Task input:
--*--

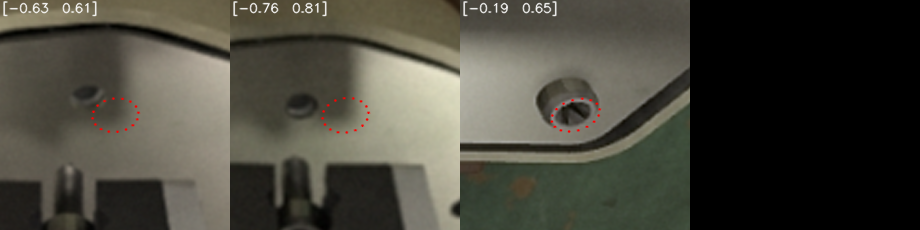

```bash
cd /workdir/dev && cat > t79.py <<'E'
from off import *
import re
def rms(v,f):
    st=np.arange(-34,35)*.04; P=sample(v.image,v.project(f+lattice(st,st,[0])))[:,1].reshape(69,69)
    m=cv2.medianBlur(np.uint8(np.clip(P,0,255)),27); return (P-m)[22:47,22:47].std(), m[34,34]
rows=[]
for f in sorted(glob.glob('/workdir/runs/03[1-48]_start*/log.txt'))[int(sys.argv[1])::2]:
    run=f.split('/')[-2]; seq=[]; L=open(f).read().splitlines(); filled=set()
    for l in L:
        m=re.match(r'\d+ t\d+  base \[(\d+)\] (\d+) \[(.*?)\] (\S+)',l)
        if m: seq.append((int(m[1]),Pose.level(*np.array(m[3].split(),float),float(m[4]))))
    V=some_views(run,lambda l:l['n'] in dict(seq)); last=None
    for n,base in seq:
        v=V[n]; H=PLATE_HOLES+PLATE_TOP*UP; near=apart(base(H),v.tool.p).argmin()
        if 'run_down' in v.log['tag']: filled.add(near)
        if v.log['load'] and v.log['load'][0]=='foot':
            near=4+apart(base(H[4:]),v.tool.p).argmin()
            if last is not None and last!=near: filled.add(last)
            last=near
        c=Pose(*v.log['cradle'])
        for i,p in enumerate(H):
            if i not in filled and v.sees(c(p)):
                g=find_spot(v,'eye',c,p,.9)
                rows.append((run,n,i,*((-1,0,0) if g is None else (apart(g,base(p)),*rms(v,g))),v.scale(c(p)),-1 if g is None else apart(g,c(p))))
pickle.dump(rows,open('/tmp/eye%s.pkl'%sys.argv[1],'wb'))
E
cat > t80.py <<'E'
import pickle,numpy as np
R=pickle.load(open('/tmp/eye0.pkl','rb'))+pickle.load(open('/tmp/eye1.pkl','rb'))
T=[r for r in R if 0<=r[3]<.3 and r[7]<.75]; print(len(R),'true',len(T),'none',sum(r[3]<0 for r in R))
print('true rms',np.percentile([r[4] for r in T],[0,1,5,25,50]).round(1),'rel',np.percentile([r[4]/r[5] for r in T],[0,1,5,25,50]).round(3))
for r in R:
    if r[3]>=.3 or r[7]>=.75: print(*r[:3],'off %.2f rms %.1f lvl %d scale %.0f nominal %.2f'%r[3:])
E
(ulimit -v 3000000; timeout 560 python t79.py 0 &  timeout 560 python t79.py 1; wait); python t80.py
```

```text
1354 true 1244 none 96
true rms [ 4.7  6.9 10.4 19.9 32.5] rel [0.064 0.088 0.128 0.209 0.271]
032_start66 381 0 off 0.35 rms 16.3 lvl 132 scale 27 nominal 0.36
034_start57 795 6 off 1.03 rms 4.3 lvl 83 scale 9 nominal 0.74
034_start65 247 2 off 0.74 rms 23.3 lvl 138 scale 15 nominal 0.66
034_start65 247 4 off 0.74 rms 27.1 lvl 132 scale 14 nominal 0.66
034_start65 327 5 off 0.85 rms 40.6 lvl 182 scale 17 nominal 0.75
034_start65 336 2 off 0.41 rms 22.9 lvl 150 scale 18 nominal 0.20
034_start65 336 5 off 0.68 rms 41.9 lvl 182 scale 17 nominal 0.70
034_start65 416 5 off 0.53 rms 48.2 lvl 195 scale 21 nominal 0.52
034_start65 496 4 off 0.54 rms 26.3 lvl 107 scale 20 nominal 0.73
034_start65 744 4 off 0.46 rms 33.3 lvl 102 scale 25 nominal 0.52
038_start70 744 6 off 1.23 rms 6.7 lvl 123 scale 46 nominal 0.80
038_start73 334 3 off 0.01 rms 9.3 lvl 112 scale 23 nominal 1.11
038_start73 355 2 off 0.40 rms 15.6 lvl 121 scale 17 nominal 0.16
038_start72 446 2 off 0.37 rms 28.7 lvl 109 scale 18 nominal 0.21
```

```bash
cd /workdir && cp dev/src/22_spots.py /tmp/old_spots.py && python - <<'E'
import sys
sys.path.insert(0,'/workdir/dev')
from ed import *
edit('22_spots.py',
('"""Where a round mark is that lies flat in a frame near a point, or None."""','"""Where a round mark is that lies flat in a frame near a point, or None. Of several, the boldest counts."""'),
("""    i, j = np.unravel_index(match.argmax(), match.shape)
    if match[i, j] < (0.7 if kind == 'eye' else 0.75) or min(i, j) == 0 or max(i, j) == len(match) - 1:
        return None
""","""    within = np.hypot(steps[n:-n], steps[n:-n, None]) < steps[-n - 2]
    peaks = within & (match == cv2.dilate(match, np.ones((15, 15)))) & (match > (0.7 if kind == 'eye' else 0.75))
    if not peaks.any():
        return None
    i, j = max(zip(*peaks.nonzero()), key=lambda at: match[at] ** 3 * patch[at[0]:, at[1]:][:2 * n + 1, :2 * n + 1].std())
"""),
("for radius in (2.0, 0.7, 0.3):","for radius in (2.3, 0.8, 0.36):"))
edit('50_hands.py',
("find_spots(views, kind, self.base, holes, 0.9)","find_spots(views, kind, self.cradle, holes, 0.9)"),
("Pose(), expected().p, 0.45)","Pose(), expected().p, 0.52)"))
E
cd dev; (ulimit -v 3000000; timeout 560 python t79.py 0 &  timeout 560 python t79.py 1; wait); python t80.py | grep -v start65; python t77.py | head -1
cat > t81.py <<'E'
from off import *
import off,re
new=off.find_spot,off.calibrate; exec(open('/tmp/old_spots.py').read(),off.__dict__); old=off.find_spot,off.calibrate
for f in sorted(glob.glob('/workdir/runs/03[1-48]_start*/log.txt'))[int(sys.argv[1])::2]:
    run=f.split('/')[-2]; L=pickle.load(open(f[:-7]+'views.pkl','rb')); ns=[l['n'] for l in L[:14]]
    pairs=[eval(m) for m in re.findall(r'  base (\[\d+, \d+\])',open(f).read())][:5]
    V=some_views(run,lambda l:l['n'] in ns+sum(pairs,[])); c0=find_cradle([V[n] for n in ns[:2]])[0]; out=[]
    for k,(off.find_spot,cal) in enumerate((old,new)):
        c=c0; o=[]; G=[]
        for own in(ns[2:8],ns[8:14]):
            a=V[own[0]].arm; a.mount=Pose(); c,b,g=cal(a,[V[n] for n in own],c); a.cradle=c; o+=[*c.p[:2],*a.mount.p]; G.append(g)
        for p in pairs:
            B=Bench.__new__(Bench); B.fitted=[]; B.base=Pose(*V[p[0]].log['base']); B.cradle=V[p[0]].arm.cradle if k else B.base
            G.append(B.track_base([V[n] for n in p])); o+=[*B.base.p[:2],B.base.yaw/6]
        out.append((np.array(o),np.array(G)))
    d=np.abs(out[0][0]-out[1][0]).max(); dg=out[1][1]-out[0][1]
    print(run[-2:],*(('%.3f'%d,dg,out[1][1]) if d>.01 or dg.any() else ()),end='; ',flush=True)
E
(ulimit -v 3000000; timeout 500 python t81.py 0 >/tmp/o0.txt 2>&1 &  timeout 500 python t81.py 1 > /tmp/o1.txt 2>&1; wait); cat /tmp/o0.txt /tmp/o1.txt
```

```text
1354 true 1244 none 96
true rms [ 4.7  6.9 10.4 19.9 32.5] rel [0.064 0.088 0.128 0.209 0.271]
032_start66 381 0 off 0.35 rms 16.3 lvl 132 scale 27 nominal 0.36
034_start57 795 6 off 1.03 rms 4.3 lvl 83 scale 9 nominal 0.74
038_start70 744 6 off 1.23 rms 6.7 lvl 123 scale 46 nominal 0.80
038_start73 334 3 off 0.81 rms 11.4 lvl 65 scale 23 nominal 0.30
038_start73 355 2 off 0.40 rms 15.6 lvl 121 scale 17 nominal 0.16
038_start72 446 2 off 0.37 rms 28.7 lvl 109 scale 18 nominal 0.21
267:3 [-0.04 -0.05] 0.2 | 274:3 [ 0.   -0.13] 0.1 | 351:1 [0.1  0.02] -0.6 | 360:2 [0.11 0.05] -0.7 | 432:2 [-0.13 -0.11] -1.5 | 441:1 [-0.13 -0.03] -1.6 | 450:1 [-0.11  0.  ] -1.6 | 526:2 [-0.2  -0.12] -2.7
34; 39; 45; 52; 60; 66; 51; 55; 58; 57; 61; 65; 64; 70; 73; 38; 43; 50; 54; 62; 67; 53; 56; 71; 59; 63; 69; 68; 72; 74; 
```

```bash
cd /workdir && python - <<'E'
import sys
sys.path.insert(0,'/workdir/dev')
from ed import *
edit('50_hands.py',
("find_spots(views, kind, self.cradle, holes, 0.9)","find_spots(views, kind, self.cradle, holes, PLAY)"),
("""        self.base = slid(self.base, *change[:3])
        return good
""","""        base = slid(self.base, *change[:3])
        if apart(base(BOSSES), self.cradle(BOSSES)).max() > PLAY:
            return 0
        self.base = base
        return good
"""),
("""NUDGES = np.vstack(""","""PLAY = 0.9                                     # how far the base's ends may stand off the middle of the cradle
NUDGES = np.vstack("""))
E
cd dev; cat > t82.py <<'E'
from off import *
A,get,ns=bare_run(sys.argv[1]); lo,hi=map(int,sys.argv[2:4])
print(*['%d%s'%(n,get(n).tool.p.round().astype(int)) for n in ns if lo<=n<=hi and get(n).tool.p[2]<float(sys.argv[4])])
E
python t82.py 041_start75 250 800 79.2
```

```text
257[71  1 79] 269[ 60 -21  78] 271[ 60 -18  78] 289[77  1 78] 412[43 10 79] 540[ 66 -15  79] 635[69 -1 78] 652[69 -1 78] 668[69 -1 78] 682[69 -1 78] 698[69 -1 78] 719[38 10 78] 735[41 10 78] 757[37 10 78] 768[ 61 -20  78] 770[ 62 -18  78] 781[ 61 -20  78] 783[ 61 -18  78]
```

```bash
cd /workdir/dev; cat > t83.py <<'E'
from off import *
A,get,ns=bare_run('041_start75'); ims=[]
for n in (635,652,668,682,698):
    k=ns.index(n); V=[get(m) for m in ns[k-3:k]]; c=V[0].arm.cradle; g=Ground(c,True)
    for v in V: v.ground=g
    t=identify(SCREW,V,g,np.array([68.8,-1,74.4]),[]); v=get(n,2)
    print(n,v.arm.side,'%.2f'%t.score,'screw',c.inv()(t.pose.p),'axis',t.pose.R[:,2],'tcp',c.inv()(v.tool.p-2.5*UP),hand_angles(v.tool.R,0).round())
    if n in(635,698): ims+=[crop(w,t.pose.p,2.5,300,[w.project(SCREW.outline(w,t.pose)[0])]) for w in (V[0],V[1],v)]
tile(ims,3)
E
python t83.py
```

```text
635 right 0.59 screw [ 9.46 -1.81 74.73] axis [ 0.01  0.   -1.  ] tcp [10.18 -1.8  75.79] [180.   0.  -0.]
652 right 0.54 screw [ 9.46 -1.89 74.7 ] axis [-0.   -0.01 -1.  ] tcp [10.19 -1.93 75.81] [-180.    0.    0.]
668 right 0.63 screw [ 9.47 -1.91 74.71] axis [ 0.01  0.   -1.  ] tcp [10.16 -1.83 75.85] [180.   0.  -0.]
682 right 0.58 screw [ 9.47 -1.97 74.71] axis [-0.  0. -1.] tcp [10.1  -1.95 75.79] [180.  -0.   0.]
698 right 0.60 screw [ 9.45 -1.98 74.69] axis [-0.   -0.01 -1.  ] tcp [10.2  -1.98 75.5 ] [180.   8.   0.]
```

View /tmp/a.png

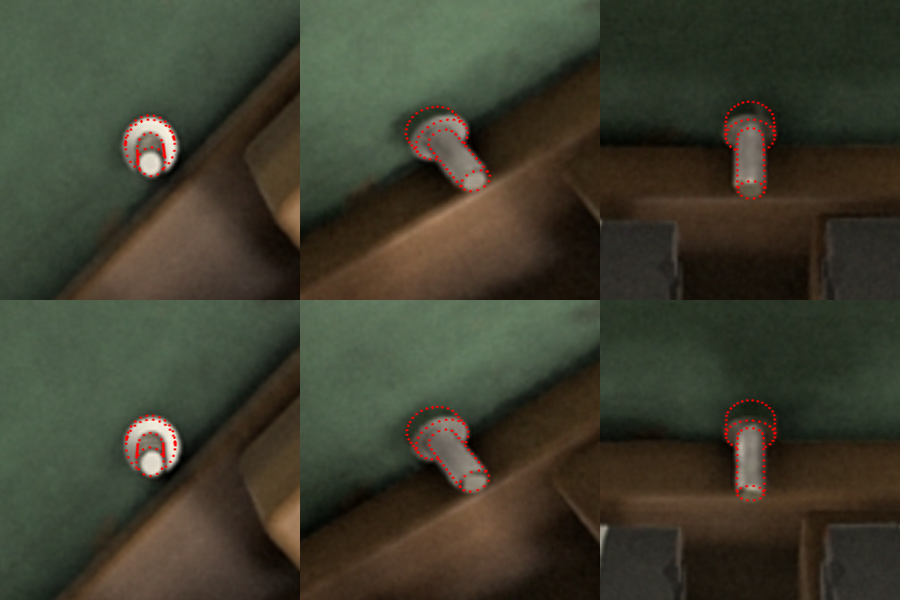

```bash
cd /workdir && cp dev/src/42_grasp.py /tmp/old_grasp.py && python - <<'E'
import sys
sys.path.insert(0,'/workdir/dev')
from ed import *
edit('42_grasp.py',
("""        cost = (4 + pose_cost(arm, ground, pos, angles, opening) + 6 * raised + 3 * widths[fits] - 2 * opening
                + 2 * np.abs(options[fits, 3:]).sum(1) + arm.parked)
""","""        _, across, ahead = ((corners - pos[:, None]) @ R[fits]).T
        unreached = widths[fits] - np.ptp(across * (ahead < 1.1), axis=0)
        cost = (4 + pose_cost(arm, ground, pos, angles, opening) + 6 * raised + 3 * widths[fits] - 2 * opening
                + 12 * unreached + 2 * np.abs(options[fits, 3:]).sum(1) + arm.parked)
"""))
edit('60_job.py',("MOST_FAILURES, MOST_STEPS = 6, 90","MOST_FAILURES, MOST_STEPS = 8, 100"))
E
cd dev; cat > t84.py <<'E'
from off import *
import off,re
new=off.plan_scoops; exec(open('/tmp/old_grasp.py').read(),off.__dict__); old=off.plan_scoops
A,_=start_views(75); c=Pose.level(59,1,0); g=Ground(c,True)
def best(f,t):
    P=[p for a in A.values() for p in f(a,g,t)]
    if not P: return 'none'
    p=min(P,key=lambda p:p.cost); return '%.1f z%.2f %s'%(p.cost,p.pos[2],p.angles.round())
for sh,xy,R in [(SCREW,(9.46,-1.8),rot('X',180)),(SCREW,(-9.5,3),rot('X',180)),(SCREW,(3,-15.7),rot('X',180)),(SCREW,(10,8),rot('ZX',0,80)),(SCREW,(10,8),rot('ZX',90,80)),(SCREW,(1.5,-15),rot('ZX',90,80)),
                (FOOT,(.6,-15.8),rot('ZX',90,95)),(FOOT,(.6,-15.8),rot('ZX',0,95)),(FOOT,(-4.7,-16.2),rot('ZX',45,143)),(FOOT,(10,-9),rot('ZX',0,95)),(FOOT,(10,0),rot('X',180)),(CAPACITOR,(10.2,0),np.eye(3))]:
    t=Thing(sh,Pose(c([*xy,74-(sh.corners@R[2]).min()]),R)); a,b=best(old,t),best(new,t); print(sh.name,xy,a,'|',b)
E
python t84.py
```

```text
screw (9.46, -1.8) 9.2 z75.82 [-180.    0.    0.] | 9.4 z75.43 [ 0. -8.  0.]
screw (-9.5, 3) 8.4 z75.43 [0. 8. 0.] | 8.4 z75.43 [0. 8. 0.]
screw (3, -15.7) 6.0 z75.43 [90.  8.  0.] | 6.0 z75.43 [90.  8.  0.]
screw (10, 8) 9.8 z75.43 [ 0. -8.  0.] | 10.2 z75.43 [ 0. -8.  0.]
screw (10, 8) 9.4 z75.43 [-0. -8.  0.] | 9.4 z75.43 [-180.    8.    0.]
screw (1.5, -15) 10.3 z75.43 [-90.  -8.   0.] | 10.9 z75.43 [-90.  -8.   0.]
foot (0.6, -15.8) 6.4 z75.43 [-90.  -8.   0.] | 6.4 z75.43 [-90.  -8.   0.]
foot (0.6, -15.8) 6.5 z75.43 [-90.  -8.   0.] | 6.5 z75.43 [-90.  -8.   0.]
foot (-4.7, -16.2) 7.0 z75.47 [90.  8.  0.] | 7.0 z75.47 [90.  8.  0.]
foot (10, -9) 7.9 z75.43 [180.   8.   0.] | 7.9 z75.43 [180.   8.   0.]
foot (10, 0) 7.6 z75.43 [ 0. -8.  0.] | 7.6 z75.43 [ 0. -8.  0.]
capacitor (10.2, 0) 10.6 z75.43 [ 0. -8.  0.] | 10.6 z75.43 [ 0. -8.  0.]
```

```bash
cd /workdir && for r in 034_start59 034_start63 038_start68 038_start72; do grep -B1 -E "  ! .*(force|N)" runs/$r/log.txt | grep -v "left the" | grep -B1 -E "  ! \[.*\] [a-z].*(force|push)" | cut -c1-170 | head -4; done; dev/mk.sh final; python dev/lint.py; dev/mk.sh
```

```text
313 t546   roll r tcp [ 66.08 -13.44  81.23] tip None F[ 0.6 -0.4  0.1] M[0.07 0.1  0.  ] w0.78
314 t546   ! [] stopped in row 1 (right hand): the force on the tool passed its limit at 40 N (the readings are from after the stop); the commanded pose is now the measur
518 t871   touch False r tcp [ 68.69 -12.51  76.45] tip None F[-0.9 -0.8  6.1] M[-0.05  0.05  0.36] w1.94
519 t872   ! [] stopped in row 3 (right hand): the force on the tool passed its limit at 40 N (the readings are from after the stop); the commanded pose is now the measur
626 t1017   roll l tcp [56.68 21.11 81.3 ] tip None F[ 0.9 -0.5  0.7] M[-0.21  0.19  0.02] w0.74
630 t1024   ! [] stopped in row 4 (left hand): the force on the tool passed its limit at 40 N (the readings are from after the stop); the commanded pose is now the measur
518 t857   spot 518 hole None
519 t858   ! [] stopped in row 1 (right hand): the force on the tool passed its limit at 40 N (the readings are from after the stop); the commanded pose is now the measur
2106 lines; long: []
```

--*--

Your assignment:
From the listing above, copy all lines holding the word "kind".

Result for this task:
    if match[i, j] < (0.7 if kind == 'eye' else 0.75) or min(i, j) == 0 or max(i, j) == len(match) - 1:
    peaks = within & (match == cv2.dilate(match, np.ones((15, 15)))) & (match > (0.7 if kind == 'eye' else 0.75))
("find_spots(views, kind, self.base, holes, 0.9)","find_spots(views, kind, self.cradle, holes, 0.9)"),
("find_spots(views, kind, self.cradle, holes, 0.9)","find_spots(views, kind, self.cradle, holes, PLAY)"),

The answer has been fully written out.